May the force be with you? Much to learn you still have, padawan. In our universe it would be more appropriate to say, “May the four forces be with you.”

There are four fundamental forces that bind our universe and its building blocks together. Two of them are easy to spot — gravity keeps your feet on the ground while electromagnetism keeps your devices running. The other two are a little harder to see directly in everyday life, but without them, our universe would look a lot different!

Let’s explore these forces in a little more detail.

Gravity: Bringing the universe together

If you jump up, gravity brings you back down to Earth. It also keeps the solar system together … and our galaxy, and our local group of galaxies and our supercluster of galaxies.

Gravity pulls everything together. Everything, from the bright centers of the universe to the planets farthest from them. In fact, you (yes, you!) even exert a gravitational force on a galaxy far, far away. A tiny gravitational force, but a force nonetheless.

Credit: NASA and the Advanced Visualization Laboratory at the National Center for Supercomputing and B. O'Shea, M. Norman

Despite its well-known reputation, gravity is actually the weakest of the four forces. Its strength increases with the mass of the two objects involved. And its range is infinite, but the strength drops off as the square of the distance. If you and a friend measured your gravitational tug on each other and then doubled the distance between you, your new gravitational attraction would just be a quarter of what it was. So, you have to be really close together, or really big, or both, to exert a lot of gravity.

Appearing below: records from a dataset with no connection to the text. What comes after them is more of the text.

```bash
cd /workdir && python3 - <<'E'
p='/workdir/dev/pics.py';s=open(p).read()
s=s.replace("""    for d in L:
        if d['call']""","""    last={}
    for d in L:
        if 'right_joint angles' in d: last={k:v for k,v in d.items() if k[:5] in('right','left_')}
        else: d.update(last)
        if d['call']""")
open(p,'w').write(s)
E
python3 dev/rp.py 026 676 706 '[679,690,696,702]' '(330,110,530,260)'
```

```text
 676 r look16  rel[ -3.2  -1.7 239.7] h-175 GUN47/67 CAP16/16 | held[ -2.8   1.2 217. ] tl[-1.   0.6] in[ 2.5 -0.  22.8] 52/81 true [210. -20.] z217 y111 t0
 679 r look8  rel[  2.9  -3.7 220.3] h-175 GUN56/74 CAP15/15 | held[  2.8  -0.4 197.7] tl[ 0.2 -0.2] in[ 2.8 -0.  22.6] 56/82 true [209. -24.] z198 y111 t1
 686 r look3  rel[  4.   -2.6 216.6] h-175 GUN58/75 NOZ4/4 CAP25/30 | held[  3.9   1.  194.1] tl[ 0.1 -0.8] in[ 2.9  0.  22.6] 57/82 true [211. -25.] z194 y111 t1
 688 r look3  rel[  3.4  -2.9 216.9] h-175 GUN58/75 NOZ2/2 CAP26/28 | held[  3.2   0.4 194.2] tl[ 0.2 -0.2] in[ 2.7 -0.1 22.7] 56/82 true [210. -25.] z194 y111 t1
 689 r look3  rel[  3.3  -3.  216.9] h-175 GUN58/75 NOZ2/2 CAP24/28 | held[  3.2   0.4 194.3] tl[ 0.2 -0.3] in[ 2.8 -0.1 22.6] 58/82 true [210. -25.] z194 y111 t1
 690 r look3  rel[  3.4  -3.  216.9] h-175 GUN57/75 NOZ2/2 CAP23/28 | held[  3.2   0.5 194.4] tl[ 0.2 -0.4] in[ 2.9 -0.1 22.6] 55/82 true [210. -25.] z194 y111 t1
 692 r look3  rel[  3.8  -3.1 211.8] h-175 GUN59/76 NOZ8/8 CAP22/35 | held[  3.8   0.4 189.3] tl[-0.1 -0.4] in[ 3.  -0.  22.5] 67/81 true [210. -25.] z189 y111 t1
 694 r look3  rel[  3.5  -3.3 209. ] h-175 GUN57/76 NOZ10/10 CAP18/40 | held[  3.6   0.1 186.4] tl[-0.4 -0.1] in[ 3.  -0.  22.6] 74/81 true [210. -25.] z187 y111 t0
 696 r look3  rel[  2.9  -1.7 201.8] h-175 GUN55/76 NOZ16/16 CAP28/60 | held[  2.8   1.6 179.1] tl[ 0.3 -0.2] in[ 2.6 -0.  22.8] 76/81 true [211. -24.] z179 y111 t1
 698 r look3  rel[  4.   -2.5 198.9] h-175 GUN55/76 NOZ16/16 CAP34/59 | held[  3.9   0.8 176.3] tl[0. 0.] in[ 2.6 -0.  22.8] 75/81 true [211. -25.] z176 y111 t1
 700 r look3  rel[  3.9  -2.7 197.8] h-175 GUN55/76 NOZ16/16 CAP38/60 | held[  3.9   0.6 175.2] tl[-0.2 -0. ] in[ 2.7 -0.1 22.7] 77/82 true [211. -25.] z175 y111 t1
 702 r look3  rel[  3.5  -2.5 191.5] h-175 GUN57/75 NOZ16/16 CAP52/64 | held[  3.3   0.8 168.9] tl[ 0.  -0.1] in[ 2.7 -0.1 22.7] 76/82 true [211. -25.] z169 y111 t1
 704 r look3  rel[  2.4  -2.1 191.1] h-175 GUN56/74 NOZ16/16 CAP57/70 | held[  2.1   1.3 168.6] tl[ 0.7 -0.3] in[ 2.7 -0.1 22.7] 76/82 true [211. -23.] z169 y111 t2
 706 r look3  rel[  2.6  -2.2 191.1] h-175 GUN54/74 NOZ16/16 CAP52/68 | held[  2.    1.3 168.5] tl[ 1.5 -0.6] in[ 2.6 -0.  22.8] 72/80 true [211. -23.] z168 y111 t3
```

Even so, because its range is infinite, gravity is responsible for the formation of the largest structures in our universe! Planetary systems, galaxies and clusters of galaxies all formed because gravity brought them together.

Gravity truly surrounds us and binds us together.

Electromagnetism: Lighting the way

You know that shock you get on a dry day after shuffling across the carpet? The electricity that powers your television? The light that illuminates your room on a dark night? Those are all the work of electromagnetism. As the name implies, electromagnetism is the force that includes both electricity and magnetism.

Electromagnetism keeps electrons orbiting the nucleus at the center of atoms and allows chemical compounds to form (you know, the stuff that makes up us and everything around us). Electromagnetic waves are also known as light. Once started, an electromagnetic wave will travel at the speed of light until it interacts with something (like your eye) — so it will be there to light up the dark places.

Like gravity, electromagnetism works at infinite distances. And, also like gravity, the electromagnetic force between two objects falls as the square of their distance. However, unlike gravity, electromagnetism doesn't just attract. Whether it attracts or repels depends on the electric charge of the objects involved. Two negative charges or two positive charges repel each other; one of each, and they attract each other. Plus. Minus. A balance.

This is what happens with common household magnets. If you hold them with the same “poles” together, they resist each other. On the other hand, if you hold a magnet with opposite poles together — snap! — they’ll attract each other.

Electromagnetism might just explain the relationship between a certain scruffy-looking nerf-herder and a princess.

Strong Force: Building the building blocks

Credit: Lawrence Livermore National Laboratory

The strong force is where things get really small. So small, that you can’t see it at work directly. But don’t let your eyes deceive you. Despite acting only on short distances, the strong force holds together the building blocks of the atoms, which are, in turn, the building blocks of everything we see around us.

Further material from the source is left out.